On Dec 2, 2008, at 1:43 PM, Vivek Sharma wrote:

>
> Folks, I think I'm going to have to side with Alex on this one.  Let's
> clearly state the problem:
>
> "Sending a return code back rather than an exception causes a certain
> amount of opaqueness in the code.  It's becomes impossible to know the
> real details of an error."
>
> IMHO, I also think that adding all of these validation checks around
> the error is very un-DRY.  It makes a lot of sense for me to have the
> ORM handle this.
>
> I think the argument against exceptions finally comes down to this:
>
> "We will take a huge performance hit for using validation exceptions.

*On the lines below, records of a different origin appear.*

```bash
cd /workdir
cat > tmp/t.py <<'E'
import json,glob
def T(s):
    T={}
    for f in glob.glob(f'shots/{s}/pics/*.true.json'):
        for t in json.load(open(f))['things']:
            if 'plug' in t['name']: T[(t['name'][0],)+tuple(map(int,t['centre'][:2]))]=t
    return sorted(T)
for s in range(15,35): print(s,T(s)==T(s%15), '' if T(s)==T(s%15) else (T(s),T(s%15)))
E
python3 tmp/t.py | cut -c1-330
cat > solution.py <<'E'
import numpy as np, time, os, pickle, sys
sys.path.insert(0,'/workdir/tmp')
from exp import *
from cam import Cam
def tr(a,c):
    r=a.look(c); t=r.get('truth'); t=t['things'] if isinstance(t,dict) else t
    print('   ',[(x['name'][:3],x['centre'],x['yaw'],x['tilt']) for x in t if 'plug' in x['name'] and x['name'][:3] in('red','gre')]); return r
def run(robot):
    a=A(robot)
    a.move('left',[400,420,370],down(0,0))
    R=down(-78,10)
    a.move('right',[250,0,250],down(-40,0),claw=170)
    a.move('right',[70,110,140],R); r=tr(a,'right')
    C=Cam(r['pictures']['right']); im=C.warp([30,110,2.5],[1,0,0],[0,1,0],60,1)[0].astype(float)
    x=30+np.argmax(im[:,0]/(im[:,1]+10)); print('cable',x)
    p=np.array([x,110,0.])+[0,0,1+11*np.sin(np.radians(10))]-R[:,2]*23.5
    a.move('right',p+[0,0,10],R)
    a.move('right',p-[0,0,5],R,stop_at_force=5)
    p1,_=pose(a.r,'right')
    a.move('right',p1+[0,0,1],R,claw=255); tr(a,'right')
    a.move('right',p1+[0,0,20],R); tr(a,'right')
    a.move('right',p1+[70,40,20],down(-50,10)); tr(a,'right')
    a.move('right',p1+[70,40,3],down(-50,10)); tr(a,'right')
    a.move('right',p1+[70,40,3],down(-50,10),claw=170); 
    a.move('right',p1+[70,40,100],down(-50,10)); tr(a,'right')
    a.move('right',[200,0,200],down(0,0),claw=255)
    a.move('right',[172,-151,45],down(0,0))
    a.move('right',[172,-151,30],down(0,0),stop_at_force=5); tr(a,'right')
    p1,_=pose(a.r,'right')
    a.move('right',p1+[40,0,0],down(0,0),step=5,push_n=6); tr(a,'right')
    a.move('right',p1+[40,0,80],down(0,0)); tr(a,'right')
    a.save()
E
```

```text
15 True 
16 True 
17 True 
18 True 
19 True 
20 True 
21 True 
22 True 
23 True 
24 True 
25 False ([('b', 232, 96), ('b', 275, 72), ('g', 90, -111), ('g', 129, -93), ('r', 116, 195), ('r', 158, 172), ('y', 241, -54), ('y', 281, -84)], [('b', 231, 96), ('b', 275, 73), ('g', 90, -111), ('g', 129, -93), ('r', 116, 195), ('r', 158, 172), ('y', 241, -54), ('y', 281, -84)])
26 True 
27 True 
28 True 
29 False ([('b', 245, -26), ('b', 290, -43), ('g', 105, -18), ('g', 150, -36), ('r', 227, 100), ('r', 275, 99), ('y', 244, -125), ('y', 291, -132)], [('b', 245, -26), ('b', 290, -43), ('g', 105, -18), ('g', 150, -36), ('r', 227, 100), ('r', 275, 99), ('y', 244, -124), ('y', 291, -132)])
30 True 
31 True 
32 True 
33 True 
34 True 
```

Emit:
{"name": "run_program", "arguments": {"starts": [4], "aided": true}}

> Therefore we won't do it."
>
> A couple comments:
>
> 1.) Java ORMs make use of exceptions all the time and no one would
> accuse Java of being slow.
> 2.) I thought the goal of an ORM was to optimize for developer time
> and to help them stay DRY.
>
> It seems to me that if there really are huge performance issues with
> Ruby's exception handling then that's where the energy should be
> dedicated and it should be fixable (as shown by Java).
>
> -- Vivek
>
> On Dec 2, 3:53 am, Alex Neth <[EMAIL PROTECTED]> wrote:
>>> I think we need to agree to disagree on this one. I'm not as up to
>>> speed on Ruby's exception structure as C-like languages, but it  
>>> stands
>>> to reason that there would be similarities. Every time an exception
>>> context is established, a set of unwindable frames need to be  
>>> created
>>> so your program can basically perform a non-local jump outside its
>>> current execution context while at the same time cleaning up objects
>>> left lying around unfinished all the way up the call stack until the
>>> exception is finally handled. Garbage collection simplifies this
>>> immensely, but doesn't make the overhead go away completely. You  
>>> are,
>>> therefore, suggesting an implementation decision at the ORM level  
>>> that
>>> is more memory-intensive and cpu-intensive strategy than simply
>>> returning values.
>>
>>> In many ways, merb *is* a good model because they have tried to make
>>> implementation decisions (down to what ORM if any should be used)  
>>> that
>>> could sensibly be decoupled from the framework easy to decouple.  
>>> That
>>> might be a good way to look at error propagation strategies. I think
>>> DataMapper is currently at a point where it is not tied to Ruby's
>>> exception handling. If that's part of your implementation strategy,
>>> wrappingsave! (as was previously suggested) is one option. You could
>>> also fork the project and implementsavein your preferred style.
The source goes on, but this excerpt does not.